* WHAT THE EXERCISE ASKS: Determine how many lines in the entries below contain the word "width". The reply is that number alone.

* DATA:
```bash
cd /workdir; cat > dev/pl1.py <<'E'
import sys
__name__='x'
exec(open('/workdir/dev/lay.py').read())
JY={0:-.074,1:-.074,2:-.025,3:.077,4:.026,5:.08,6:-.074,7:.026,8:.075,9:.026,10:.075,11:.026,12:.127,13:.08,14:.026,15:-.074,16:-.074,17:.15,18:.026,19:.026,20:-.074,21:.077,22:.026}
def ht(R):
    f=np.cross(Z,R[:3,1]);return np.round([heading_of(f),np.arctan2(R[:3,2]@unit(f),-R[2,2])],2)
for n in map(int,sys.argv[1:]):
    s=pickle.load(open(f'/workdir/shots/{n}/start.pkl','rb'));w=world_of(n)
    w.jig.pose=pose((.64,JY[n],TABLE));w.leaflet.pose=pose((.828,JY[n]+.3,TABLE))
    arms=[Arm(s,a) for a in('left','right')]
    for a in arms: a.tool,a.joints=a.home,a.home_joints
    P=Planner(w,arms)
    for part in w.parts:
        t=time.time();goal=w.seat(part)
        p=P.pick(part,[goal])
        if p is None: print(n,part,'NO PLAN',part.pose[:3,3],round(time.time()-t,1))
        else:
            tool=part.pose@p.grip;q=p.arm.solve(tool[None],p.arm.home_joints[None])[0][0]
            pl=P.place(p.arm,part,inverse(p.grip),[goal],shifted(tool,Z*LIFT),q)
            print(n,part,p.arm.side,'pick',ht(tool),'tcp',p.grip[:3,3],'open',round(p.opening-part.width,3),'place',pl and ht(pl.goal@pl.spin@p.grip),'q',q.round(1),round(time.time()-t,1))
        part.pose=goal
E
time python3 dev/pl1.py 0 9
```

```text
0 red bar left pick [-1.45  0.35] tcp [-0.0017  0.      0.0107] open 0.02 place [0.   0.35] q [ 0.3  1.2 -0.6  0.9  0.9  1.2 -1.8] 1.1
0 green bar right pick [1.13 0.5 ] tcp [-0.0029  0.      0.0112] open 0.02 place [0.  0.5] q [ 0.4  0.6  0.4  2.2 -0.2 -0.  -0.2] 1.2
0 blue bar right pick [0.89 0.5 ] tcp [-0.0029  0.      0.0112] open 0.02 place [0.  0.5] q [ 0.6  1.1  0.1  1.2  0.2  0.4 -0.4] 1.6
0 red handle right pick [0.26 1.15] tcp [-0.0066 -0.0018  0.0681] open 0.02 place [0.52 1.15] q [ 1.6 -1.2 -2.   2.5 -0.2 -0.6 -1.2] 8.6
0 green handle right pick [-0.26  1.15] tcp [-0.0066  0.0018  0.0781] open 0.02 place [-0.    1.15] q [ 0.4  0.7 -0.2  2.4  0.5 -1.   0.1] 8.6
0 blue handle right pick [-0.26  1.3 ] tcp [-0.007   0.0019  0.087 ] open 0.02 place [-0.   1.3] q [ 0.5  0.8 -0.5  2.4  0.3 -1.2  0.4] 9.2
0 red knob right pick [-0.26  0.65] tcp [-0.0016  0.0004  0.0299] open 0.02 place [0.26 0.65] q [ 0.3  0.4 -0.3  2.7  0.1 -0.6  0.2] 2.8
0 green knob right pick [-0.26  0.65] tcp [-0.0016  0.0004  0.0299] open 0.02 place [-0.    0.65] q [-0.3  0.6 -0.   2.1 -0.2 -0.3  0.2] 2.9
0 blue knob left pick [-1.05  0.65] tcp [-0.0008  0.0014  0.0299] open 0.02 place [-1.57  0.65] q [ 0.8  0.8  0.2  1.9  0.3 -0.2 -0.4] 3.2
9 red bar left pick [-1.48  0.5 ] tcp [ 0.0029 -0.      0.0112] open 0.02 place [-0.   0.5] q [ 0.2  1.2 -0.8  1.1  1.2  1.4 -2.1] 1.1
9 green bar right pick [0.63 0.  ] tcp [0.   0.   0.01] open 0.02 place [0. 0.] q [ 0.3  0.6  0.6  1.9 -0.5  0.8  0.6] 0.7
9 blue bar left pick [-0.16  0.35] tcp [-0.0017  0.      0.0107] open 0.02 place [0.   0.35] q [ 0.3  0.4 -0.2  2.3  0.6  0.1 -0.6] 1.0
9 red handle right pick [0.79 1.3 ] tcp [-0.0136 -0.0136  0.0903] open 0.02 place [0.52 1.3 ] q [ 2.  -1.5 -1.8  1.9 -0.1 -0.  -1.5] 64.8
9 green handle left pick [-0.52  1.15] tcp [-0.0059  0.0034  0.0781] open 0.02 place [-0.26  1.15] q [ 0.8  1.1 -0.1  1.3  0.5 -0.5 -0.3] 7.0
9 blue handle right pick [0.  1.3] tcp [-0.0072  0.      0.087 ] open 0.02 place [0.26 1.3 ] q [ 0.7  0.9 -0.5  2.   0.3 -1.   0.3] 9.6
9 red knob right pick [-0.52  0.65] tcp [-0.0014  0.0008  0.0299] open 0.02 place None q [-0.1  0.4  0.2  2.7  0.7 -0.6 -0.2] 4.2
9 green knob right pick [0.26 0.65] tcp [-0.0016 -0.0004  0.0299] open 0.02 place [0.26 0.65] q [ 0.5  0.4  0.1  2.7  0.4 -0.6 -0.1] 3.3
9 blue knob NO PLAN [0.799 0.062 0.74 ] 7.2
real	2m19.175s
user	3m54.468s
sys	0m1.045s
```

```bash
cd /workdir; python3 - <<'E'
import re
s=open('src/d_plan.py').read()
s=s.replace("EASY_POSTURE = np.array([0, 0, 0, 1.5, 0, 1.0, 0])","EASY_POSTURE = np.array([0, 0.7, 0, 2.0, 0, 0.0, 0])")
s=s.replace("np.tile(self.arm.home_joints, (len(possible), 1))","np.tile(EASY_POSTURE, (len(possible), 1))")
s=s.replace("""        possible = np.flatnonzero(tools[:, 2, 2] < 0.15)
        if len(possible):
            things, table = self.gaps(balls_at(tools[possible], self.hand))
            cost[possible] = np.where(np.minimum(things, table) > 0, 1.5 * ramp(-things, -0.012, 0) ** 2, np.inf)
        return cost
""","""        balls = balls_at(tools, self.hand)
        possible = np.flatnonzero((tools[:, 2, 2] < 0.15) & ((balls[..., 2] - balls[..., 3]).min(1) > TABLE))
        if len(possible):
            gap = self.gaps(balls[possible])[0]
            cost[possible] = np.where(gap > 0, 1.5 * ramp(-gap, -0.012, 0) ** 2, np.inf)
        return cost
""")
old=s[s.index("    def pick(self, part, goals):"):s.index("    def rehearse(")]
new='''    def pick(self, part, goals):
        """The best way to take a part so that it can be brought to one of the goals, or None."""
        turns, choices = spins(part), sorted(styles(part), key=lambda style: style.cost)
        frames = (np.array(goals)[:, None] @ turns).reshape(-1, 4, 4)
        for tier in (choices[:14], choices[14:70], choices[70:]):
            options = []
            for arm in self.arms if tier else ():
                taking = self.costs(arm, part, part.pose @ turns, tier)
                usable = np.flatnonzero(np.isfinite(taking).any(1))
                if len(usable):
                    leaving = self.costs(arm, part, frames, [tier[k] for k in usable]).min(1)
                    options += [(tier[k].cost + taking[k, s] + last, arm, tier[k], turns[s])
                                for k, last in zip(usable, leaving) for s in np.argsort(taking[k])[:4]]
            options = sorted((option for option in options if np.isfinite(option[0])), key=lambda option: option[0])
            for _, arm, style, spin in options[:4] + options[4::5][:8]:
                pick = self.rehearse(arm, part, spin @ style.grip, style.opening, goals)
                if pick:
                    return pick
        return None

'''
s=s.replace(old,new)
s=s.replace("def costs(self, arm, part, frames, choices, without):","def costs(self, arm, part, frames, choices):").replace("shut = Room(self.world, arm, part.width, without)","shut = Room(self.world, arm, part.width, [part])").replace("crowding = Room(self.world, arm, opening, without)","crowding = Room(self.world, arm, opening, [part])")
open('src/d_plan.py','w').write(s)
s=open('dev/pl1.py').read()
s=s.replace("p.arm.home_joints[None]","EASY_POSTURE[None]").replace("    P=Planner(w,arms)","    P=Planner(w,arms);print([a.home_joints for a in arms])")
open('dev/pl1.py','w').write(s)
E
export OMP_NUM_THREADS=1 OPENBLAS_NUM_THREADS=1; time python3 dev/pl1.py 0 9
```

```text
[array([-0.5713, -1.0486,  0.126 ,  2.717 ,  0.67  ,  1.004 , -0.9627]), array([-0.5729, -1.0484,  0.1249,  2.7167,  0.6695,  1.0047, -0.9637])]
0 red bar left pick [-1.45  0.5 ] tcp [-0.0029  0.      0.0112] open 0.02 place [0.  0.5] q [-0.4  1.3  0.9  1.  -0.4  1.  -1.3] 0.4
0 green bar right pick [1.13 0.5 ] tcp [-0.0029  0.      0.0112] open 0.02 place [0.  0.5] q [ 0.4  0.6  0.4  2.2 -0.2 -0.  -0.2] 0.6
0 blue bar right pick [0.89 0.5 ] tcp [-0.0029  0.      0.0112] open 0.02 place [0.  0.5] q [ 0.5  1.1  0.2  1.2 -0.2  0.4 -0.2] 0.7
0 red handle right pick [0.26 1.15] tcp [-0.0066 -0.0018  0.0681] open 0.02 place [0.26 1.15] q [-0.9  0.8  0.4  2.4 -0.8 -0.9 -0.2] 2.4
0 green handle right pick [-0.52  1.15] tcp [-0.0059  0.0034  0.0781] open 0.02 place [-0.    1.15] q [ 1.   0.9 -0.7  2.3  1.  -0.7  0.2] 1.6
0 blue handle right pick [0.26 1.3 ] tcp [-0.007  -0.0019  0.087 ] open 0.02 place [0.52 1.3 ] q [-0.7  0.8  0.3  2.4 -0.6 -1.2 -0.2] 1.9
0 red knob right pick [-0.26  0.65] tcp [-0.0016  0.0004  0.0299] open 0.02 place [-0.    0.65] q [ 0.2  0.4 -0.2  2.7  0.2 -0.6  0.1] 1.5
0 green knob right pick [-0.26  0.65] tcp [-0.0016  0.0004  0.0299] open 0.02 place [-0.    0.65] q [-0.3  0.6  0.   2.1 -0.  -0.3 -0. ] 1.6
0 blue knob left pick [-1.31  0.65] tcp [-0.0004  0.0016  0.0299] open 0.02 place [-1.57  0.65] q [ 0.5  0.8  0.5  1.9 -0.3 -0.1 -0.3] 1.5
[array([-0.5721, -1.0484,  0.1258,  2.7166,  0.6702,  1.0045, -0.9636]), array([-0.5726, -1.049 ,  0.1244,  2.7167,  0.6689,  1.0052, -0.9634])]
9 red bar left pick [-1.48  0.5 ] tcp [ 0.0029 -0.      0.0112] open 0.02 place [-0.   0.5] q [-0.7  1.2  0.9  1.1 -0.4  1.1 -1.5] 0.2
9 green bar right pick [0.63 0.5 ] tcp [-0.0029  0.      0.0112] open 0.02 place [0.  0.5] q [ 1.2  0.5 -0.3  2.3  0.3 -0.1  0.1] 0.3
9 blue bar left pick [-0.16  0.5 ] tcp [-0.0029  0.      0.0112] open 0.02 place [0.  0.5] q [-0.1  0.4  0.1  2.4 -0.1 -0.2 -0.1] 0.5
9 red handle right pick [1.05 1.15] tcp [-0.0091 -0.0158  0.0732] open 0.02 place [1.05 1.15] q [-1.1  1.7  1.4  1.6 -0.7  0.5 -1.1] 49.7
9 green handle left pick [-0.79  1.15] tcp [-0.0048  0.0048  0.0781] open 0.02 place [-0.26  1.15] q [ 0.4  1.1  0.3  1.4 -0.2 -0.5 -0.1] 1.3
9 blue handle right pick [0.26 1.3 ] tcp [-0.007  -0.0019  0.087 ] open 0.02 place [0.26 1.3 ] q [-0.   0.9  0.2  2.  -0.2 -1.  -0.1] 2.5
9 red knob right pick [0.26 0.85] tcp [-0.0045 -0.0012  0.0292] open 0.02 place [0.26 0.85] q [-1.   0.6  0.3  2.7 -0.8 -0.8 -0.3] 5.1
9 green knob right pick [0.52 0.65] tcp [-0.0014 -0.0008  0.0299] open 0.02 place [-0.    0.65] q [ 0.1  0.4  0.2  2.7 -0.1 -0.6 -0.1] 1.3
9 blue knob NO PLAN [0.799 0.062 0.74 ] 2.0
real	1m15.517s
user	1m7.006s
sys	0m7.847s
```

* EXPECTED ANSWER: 2